Member of the Provincial Assembly of Khyber Pakhtunkhwa
- In office 13 August 2018 – 18 January 2023
- Constituency: PK-82 (Kohat-III)
- In office 31 May 2013 – 28 May 2018
- Constituency: Constituency PK-38 (Kohat-II)

Personal details
- Born: 2 March 1978 (age 48) Kohat, Khyber Pakhtunkhwa, Pakistan
- Party: ANP (2025-present)
- Other political affiliations: PTI-P (2023-2025) PTI (2013-2023)

= Zia Ullah Khan Bangash =

Pakistani politician

Zia Ullah Khan Bangash is a Pakistani politician who had been a Member of the Provincial Assembly of Khyber Pakhtunkhwa, from May 2013 to May 2018 and from August 2018 to January 2023. He was Advisor to the Chief Minister of Khyber Pakhtunkhwa on Science Technology and Information Technology but resigned from his post on 17 April 2021 stating that he is resigning due to "unavoidable circumstances".

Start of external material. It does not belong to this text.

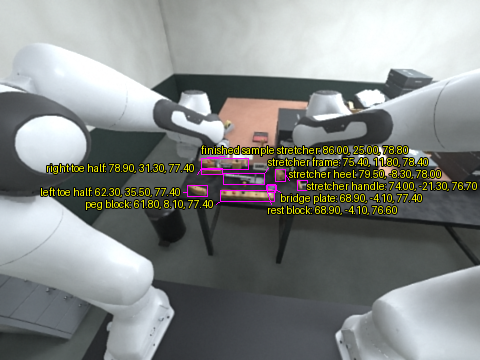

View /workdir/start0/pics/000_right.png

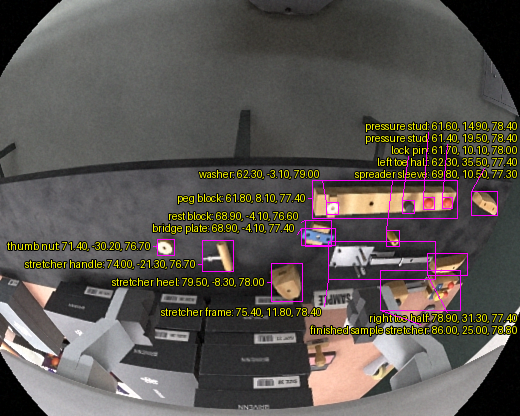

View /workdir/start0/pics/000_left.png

==Early life and education==
He was born on 2 March 1978 in Kohat.

He has a degree in Master of Arts in Political Science.

==Political career==

He was elected to the Provincial Assembly of Khyber Pakhtunkhwa as a candidate of Pakistan Tehreek-e-Insaf (PTI) from Constituency PK-38 Kohat-II in 2013 Pakistani general election. He received 20,796 votes and defeated a candidate of Pakistan Peoples Party.

He was re-elected to Provincial Assembly of Khyber Pakhtunkhwa as a candidate of PTI from Constituency PK-82 (Kohat-III) in 2018 Pakistani general election.

On 14 September 2018, he was appointed as adviser to the Chief Minister of Khyber Pakhtunkhwa Mahmood Khan for elementary and secondary education.